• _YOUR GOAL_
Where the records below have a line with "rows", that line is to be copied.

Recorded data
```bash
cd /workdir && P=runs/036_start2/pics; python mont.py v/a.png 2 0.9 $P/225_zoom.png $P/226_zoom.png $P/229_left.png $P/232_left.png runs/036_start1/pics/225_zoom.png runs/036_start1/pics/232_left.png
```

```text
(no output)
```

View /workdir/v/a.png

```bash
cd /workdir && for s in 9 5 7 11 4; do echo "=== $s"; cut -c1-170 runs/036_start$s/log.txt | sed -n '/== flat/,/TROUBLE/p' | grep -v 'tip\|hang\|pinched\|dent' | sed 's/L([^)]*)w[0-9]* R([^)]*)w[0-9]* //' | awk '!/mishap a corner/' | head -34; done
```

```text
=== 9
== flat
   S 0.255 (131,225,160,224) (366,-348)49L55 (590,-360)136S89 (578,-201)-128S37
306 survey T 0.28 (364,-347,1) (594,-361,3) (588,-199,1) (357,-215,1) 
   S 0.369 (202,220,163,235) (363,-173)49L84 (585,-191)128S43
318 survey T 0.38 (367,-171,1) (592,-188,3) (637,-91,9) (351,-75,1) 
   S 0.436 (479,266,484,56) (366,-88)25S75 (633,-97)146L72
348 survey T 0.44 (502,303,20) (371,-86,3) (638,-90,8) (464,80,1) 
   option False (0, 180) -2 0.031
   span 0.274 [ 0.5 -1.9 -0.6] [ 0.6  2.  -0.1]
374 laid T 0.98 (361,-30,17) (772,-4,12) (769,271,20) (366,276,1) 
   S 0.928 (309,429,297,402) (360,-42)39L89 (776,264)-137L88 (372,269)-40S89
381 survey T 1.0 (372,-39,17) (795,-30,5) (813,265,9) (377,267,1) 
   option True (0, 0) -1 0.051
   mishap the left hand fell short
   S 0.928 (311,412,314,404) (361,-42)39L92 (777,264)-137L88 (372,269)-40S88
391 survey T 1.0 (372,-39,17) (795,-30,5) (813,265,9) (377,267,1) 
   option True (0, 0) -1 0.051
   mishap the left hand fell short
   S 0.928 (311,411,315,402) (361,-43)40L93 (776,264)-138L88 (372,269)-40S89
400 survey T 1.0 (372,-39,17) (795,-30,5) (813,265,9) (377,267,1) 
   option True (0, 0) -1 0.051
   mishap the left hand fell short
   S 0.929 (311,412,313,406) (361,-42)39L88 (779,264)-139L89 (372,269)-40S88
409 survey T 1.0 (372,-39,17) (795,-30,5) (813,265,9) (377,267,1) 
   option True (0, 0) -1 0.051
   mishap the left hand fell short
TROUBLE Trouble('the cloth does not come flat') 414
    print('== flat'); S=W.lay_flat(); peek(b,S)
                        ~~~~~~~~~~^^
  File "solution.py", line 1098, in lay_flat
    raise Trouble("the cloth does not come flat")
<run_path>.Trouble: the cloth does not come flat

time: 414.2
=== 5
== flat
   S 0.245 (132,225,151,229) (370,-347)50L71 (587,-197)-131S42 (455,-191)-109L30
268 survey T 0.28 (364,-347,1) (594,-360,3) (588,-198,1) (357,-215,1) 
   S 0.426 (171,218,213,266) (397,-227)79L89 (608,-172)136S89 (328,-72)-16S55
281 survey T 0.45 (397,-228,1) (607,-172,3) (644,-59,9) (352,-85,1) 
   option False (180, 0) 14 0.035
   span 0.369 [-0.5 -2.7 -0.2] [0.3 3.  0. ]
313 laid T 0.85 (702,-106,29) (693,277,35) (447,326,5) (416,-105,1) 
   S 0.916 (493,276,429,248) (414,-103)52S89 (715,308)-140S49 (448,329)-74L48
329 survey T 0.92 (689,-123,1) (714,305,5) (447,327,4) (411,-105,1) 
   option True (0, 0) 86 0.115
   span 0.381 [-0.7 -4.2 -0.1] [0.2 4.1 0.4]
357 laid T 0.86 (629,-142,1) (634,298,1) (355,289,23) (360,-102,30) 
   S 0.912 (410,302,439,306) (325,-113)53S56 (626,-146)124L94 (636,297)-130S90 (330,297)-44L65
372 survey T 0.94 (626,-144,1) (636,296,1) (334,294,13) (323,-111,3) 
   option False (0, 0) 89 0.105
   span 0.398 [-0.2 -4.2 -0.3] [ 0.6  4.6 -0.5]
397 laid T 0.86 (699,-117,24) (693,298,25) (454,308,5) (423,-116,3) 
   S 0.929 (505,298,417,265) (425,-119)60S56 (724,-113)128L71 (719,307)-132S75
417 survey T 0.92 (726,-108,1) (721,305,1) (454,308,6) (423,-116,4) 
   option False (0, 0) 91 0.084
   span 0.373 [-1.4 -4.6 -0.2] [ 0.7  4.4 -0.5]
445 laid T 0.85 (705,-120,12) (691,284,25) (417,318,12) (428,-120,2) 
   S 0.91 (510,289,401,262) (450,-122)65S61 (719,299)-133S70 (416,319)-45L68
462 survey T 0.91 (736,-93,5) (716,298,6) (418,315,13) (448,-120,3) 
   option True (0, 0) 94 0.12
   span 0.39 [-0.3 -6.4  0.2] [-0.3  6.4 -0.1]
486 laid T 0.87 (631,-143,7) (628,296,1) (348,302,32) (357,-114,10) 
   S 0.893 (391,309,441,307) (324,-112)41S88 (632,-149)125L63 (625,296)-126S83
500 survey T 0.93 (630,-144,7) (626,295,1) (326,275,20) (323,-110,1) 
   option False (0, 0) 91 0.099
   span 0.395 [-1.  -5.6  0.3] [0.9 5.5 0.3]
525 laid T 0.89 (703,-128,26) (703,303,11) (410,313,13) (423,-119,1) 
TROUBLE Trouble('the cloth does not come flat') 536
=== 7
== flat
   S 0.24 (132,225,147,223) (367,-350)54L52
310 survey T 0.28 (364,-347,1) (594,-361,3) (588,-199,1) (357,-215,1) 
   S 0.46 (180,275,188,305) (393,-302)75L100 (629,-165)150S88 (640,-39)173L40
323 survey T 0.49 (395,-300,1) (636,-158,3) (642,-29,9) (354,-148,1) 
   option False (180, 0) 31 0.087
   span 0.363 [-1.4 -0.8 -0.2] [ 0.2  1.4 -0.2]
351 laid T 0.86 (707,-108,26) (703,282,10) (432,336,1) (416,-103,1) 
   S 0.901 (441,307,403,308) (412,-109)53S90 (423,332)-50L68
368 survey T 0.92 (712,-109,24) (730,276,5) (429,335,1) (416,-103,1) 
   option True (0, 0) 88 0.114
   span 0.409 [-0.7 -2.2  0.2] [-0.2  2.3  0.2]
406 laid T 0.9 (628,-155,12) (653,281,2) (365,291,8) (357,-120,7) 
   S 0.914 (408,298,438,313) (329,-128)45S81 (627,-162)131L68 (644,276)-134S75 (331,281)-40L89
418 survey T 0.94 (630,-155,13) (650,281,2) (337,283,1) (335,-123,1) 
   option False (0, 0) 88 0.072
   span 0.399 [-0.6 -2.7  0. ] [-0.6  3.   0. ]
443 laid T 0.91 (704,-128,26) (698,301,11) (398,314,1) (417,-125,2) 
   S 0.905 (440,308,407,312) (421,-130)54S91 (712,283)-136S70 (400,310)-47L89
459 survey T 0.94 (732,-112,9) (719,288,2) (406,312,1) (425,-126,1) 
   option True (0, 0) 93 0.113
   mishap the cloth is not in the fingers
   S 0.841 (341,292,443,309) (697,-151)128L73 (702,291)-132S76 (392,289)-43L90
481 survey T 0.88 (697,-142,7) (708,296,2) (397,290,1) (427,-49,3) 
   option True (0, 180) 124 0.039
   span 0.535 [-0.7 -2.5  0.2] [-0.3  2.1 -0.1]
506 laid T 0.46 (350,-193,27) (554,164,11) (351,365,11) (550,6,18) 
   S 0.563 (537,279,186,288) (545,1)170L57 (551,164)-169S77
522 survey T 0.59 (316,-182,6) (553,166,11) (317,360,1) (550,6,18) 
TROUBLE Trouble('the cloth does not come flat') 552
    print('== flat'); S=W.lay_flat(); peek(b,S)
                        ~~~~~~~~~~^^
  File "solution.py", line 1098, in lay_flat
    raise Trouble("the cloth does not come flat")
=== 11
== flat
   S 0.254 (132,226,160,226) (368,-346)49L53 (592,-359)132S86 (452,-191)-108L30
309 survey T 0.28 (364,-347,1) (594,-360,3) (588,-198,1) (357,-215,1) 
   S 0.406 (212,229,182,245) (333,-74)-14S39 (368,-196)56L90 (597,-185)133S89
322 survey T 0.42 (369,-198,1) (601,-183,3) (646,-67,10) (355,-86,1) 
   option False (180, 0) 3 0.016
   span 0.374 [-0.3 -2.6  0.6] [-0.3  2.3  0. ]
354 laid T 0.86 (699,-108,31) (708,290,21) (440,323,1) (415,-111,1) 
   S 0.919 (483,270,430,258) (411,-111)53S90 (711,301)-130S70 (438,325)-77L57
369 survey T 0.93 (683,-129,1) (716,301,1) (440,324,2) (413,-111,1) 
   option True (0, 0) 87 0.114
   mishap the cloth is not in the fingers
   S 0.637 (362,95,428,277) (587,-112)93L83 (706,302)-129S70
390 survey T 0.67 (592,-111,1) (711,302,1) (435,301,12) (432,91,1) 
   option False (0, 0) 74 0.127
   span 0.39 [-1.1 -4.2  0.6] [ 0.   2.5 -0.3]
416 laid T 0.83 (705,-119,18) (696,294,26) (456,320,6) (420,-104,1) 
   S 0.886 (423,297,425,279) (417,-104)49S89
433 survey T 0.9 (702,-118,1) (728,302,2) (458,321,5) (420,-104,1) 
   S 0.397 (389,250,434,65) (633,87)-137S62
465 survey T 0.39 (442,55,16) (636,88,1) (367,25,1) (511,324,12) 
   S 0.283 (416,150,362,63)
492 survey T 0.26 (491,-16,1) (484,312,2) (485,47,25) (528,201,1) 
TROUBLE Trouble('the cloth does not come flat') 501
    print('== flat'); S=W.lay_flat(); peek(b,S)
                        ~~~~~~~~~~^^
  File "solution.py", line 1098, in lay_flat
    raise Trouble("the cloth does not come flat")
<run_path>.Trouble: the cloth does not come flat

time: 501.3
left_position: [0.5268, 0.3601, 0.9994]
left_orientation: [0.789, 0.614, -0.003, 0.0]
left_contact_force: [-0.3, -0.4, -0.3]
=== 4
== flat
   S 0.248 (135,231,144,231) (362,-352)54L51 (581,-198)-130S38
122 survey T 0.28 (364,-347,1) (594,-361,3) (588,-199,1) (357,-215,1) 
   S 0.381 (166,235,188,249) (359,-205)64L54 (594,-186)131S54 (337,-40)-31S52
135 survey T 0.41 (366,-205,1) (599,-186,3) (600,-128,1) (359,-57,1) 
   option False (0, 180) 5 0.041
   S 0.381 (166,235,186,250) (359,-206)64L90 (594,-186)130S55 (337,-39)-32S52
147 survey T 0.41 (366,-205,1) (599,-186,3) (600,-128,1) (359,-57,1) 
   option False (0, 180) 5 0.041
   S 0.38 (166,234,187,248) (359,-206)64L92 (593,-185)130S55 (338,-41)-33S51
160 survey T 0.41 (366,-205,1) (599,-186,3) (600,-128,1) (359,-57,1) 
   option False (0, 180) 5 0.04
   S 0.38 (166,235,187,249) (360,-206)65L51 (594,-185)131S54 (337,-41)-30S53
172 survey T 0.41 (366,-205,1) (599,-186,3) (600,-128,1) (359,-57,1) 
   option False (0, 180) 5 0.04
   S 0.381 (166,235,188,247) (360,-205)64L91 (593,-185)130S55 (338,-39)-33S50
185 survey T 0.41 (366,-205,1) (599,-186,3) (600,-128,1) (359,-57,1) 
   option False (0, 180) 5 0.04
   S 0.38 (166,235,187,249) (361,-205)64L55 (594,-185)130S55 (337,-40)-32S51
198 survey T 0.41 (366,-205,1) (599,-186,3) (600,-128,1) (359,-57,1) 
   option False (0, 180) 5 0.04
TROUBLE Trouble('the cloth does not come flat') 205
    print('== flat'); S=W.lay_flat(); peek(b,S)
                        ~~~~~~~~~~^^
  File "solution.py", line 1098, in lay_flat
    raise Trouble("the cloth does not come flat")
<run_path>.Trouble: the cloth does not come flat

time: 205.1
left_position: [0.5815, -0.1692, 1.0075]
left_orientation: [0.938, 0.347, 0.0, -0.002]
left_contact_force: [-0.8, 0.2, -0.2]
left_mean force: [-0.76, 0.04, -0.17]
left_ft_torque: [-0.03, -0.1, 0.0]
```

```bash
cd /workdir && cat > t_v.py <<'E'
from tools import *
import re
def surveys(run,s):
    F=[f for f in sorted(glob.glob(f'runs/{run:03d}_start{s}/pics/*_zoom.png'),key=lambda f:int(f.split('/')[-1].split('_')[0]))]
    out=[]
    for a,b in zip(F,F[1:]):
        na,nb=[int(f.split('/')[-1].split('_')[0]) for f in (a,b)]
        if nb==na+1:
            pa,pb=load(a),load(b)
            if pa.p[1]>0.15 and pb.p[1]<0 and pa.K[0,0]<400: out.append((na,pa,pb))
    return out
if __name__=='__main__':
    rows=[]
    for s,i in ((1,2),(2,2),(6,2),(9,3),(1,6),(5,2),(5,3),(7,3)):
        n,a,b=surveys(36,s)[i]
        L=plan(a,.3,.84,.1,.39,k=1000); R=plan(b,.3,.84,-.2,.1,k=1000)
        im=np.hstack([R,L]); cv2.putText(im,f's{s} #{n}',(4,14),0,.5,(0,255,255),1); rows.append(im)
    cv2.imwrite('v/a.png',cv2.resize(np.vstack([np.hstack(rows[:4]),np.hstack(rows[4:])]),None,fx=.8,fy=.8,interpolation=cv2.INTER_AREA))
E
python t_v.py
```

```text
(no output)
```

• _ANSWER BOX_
    rows=[]
        im=np.hstack([R,L]); cv2.putText(im,f's{s} #{n}',(4,14),0,.5,(0,255,255),1); rows.append(im)
    cv2.imwrite('v/a.png',cv2.resize(np.vstack([np.hstack(rows[:4]),np.hstack(rows[4:])]),None,fx=.8,fy=.8,interpolation=cv2.INTER_AREA))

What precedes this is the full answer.